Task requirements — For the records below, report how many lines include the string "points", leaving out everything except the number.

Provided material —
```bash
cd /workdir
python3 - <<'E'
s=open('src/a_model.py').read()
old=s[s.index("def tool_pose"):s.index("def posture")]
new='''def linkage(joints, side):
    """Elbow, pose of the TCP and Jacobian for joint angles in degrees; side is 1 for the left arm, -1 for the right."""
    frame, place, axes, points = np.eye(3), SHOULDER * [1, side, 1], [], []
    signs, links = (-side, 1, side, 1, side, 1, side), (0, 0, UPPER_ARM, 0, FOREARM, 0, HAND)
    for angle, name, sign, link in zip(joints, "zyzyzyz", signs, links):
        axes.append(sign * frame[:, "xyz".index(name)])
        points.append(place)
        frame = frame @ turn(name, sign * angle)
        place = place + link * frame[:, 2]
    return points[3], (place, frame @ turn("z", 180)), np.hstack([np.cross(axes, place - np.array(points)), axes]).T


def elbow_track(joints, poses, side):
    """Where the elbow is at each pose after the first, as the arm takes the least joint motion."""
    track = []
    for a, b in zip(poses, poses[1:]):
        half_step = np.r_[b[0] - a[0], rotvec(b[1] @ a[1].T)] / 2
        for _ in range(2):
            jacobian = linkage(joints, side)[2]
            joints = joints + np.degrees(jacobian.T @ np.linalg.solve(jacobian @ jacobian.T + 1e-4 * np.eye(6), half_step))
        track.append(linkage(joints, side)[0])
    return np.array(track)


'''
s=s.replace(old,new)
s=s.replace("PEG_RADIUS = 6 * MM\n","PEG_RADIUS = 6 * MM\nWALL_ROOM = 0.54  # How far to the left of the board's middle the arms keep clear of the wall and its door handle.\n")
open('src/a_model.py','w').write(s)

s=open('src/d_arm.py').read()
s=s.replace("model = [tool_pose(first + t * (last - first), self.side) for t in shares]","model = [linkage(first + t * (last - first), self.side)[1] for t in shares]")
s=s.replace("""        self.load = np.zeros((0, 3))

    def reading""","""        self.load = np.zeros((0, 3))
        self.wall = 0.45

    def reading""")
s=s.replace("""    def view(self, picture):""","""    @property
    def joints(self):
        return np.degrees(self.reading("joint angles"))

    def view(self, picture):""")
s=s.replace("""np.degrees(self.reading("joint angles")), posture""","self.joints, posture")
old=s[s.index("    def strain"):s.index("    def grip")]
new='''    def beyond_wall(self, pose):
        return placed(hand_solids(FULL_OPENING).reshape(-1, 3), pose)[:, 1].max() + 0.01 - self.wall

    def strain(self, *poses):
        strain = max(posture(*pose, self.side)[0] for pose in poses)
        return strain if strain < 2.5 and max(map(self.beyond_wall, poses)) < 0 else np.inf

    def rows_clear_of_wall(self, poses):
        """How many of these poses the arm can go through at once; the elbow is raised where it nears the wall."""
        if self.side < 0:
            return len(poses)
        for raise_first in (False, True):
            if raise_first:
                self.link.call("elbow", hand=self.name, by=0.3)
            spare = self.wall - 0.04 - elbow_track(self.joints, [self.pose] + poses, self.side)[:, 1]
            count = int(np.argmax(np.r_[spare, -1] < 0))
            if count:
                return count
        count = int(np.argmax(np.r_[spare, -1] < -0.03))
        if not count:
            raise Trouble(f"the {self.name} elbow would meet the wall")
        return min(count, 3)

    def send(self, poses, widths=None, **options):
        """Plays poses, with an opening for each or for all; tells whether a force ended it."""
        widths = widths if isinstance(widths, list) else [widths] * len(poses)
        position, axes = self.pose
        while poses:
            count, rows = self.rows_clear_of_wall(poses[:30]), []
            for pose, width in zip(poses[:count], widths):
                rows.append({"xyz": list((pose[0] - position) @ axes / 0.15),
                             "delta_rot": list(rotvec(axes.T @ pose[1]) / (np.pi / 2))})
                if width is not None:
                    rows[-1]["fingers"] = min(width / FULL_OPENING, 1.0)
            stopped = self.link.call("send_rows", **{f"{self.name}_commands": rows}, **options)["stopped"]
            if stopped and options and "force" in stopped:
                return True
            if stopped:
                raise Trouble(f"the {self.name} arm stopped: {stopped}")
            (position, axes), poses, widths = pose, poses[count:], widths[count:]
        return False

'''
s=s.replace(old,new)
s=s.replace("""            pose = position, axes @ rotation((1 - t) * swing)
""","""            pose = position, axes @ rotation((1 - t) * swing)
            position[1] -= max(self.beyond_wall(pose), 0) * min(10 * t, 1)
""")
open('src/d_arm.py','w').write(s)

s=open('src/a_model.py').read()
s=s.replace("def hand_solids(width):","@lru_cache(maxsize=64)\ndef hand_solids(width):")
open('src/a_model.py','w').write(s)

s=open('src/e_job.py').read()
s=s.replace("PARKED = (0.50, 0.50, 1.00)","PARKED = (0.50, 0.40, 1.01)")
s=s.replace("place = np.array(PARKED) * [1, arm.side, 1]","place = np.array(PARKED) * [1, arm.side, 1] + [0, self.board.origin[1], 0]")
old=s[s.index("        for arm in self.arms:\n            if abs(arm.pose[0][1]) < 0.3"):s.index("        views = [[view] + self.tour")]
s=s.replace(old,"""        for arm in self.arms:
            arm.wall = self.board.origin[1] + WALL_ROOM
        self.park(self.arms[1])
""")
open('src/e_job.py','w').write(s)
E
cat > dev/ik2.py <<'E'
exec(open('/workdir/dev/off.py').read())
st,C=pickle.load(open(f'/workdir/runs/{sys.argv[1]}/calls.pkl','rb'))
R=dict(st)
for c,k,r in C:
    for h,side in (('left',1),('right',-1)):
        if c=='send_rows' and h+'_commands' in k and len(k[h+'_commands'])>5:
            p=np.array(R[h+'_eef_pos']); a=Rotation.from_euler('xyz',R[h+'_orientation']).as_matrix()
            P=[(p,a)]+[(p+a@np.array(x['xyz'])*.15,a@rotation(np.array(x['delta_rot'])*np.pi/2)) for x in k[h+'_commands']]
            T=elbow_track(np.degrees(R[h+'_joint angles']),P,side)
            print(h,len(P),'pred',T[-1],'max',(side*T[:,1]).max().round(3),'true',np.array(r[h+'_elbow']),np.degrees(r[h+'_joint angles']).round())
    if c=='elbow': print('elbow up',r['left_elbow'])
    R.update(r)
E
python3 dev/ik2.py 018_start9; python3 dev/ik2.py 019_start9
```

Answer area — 3